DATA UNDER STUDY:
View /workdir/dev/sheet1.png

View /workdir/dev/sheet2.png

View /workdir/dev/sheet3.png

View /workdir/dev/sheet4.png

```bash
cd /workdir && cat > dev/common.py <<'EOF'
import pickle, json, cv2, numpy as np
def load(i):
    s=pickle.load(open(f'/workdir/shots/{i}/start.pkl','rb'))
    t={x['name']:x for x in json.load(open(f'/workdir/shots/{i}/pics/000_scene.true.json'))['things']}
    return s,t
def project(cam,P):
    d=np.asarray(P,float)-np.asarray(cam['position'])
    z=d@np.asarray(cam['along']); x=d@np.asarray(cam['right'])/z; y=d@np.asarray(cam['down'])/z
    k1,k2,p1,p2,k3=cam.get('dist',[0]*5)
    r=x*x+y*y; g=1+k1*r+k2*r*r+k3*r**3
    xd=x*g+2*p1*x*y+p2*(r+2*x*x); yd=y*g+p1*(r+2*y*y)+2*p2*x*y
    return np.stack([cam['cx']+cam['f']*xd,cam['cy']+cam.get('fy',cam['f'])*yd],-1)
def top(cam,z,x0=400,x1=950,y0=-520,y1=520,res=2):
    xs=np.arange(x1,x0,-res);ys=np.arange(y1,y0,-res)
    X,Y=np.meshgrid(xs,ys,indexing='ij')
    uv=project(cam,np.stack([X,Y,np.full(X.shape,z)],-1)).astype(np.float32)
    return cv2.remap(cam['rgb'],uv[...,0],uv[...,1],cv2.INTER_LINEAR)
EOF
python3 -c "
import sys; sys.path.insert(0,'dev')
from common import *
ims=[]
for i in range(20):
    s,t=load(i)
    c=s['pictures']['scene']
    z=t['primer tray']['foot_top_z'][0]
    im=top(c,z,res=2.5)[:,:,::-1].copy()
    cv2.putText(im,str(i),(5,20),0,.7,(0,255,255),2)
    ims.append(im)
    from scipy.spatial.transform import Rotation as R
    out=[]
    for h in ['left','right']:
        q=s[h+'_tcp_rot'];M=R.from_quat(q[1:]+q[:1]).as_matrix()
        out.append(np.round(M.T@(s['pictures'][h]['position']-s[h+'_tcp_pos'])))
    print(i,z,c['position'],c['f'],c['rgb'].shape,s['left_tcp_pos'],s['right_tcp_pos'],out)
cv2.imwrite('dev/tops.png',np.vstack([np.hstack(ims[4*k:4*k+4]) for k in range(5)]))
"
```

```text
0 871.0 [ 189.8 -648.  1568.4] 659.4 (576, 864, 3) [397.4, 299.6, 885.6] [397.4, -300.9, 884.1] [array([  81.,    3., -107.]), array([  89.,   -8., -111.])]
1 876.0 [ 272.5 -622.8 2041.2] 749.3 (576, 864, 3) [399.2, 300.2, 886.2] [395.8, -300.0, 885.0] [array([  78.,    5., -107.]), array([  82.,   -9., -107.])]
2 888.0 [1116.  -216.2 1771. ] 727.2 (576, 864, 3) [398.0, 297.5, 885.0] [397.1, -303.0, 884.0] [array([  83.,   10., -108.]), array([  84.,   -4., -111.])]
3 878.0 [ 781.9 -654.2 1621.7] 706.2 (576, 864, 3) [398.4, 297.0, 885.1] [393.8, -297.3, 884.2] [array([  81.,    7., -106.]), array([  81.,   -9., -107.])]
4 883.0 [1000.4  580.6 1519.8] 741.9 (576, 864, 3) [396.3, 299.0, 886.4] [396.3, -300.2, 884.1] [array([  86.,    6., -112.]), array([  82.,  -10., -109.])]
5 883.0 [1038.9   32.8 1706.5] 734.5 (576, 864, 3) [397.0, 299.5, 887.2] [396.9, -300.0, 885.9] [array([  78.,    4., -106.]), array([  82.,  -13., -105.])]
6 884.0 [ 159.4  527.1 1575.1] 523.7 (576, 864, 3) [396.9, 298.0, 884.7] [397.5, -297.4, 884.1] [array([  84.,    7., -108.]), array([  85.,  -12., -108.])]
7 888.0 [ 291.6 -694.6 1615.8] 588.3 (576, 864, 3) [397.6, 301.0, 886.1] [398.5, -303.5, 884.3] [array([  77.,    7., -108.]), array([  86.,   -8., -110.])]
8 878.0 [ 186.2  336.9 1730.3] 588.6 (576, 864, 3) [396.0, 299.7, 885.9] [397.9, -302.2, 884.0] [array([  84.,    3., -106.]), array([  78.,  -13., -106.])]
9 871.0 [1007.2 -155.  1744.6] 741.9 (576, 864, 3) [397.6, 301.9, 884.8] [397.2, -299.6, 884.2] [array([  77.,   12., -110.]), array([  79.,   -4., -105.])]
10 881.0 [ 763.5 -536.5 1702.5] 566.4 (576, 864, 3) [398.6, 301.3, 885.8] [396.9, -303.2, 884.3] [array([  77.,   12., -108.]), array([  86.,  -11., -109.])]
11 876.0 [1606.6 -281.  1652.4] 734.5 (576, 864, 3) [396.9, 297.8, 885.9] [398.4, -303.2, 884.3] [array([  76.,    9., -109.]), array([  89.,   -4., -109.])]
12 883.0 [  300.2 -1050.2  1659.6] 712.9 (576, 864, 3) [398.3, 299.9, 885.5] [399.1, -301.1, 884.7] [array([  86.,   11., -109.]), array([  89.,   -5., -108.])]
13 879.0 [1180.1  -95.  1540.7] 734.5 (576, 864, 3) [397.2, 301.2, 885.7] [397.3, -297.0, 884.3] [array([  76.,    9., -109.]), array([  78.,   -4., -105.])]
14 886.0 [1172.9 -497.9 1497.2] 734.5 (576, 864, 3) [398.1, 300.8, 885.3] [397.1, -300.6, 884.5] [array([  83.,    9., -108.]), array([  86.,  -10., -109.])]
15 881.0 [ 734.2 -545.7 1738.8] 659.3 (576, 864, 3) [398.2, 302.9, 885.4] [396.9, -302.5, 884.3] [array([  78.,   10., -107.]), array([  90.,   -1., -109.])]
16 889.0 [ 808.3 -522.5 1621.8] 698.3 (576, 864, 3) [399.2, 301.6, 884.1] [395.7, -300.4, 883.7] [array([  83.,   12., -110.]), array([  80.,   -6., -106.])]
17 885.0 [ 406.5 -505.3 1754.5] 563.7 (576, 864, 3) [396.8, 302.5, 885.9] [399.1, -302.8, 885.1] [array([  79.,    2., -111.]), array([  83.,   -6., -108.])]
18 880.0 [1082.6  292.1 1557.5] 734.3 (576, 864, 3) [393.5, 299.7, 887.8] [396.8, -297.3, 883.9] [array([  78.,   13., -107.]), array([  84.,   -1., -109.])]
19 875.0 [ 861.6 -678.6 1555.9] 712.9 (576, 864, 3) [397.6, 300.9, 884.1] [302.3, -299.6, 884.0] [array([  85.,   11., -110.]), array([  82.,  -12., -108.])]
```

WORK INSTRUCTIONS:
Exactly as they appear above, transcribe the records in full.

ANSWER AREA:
View /workdir/dev/sheet1.png

View /workdir/dev/sheet2.png

View /workdir/dev/sheet3.png

View /workdir/dev/sheet4.png

```bash
cd /workdir && cat > dev/common.py <<'EOF'
import pickle, json, cv2, numpy as np
def load(i):
    s=pickle.load(open(f'/workdir/shots/{i}/start.pkl','rb'))
    t={x['name']:x for x in json.load(open(f'/workdir/shots/{i}/pics/000_scene.true.json'))['things']}
    return s,t
def project(cam,P):
    d=np.asarray(P,float)-np.asarray(cam['position'])
    z=d@np.asarray(cam['along']); x=d@np.asarray(cam['right'])/z; y=d@np.asarray(cam['down'])/z
    k1,k2,p1,p2,k3=cam.get('dist',[0]*5)
    r=x*x+y*y; g=1+k1*r+k2*r*r+k3*r**3
    xd=x*g+2*p1*x*y+p2*(r+2*x*x); yd=y*g+p1*(r+2*y*y)+2*p2*x*y
    return np.stack([cam['cx']+cam['f']*xd,cam['cy']+cam.get('fy',cam['f'])*yd],-1)
def top(cam,z,x0=400,x1=950,y0=-520,y1=520,res=2):
    xs=np.arange(x1,x0,-res);ys=np.arange(y1,y0,-res)
    X,Y=np.meshgrid(xs,ys,indexing='ij')
    uv=project(cam,np.stack([X,Y,np.full(X.shape,z)],-1)).astype(np.float32)
    return cv2.remap(cam['rgb'],uv[...,0],uv[...,1],cv2.INTER_LINEAR)
EOF
python3 -c "
import sys; sys.path.insert(0,'dev')
from common import *
ims=[]
for i in range(20):
    s,t=load(i)
    c=s['pictures']['scene']
    z=t['primer tray']['foot_top_z'][0]
    im=top(c,z,res=2.5)[:,:,::-1].copy()
    cv2.putText(im,str(i),(5,20),0,.7,(0,255,255),2)
    ims.append(im)
    from scipy.spatial.transform import Rotation as R
    out=[]
    for h in ['left','right']:
        q=s[h+'_tcp_rot'];M=R.from_quat(q[1:]+q[:1]).as_matrix()
        out.append(np.round(M.T@(s['pictures'][h]['position']-s[h+'_tcp_pos'])))
    print(i,z,c['position'],c['f'],c['rgb'].shape,s['left_tcp_pos'],s['right_tcp_pos'],out)
cv2.imwrite('dev/tops.png',np.vstack([np.hstack(ims[4*k:4*k+4]) for k in range(5)]))
"
```

```text
0 871.0 [ 189.8 -648.  1568.4] 659.4 (576, 864, 3) [397.4, 299.6, 885.6] [397.4, -300.9, 884.1] [array([  81.,    3., -107.]), array([  89.,   -8., -111.])]
1 876.0 [ 272.5 -622.8 2041.2] 749.3 (576, 864, 3) [399.2, 300.2, 886.2] [395.8, -300.0, 885.0] [array([  78.,    5., -107.]), array([  82.,   -9., -107.])]
2 888.0 [1116.  -216.2 1771. ] 727.2 (576, 864, 3) [398.0, 297.5, 885.0] [397.1, -303.0, 884.0] [array([  83.,   10., -108.]), array([  84.,   -4., -111.])]
3 878.0 [ 781.9 -654.2 1621.7] 706.2 (576, 864, 3) [398.4, 297.0, 885.1] [393.8, -297.3, 884.2] [array([  81.,    7., -106.]), array([  81.,   -9., -107.])]
4 883.0 [1000.4  580.6 1519.8] 741.9 (576, 864, 3) [396.3, 299.0, 886.4] [396.3, -300.2, 884.1] [array([  86.,    6., -112.]), array([  82.,  -10., -109.])]
5 883.0 [1038.9   32.8 1706.5] 734.5 (576, 864, 3) [397.0, 299.5, 887.2] [396.9, -300.0, 885.9] [array([  78.,    4., -106.]), array([  82.,  -13., -105.])]
6 884.0 [ 159.4  527.1 1575.1] 523.7 (576, 864, 3) [396.9, 298.0, 884.7] [397.5, -297.4, 884.1] [array([  84.,    7., -108.]), array([  85.,  -12., -108.])]
7 888.0 [ 291.6 -694.6 1615.8] 588.3 (576, 864, 3) [397.6, 301.0, 886.1] [398.5, -303.5, 884.3] [array([  77.,    7., -108.]), array([  86.,   -8., -110.])]
8 878.0 [ 186.2  336.9 1730.3] 588.6 (576, 864, 3) [396.0, 299.7, 885.9] [397.9, -302.2, 884.0] [array([  84.,    3., -106.]), array([  78.,  -13., -106.])]
9 871.0 [1007.2 -155.  1744.6] 741.9 (576, 864, 3) [397.6, 301.9, 884.8] [397.2, -299.6, 884.2] [array([  77.,   12., -110.]), array([  79.,   -4., -105.])]
10 881.0 [ 763.5 -536.5 1702.5] 566.4 (576, 864, 3) [398.6, 301.3, 885.8] [396.9, -303.2, 884.3] [array([  77.,   12., -108.]), array([  86.,  -11., -109.])]
11 876.0 [1606.6 -281.  1652.4] 734.5 (576, 864, 3) [396.9, 297.8, 885.9] [398.4, -303.2, 884.3] [array([  76.,    9., -109.]), array([  89.,   -4., -109.])]
12 883.0 [  300.2 -1050.2  1659.6] 712.9 (576, 864, 3) [398.3, 299.9, 885.5] [399.1, -301.1, 884.7] [array([  86.,   11., -109.]), array([  89.,   -5., -108.])]
13 879.0 [1180.1  -95.  1540.7] 734.5 (576, 864, 3) [397.2, 301.2, 885.7] [397.3, -297.0, 884.3] [array([  76.,    9., -109.]), array([  78.,   -4., -105.])]
14 886.0 [1172.9 -497.9 1497.2] 734.5 (576, 864, 3) [398.1, 300.8, 885.3] [397.1, -300.6, 884.5] [array([  83.,    9., -108.]), array([  86.,  -10., -109.])]
15 881.0 [ 734.2 -545.7 1738.8] 659.3 (576, 864, 3) [398.2, 302.9, 885.4] [396.9, -302.5, 884.3] [array([  78.,   10., -107.]), array([  90.,   -1., -109.])]
16 889.0 [ 808.3 -522.5 1621.8] 698.3 (576, 864, 3) [399.2, 301.6, 884.1] [395.7, -300.4, 883.7] [array([  83.,   12., -110.]), array([  80.,   -6., -106.])]
17 885.0 [ 406.5 -505.3 1754.5] 563.7 (576, 864, 3) [396.8, 302.5, 885.9] [399.1, -302.8, 885.1] [array([  79.,    2., -111.]), array([  83.,   -6., -108.])]
18 880.0 [1082.6  292.1 1557.5] 734.3 (576, 864, 3) [393.5, 299.7, 887.8] [396.8, -297.3, 883.9] [array([  78.,   13., -107.]), array([  84.,   -1., -109.])]
19 875.0 [ 861.6 -678.6 1555.9] 712.9 (576, 864, 3) [397.6, 300.9, 884.1] [302.3, -299.6, 884.0] [array([  85.,   11., -110.]), array([  82.,  -12., -108.])]
```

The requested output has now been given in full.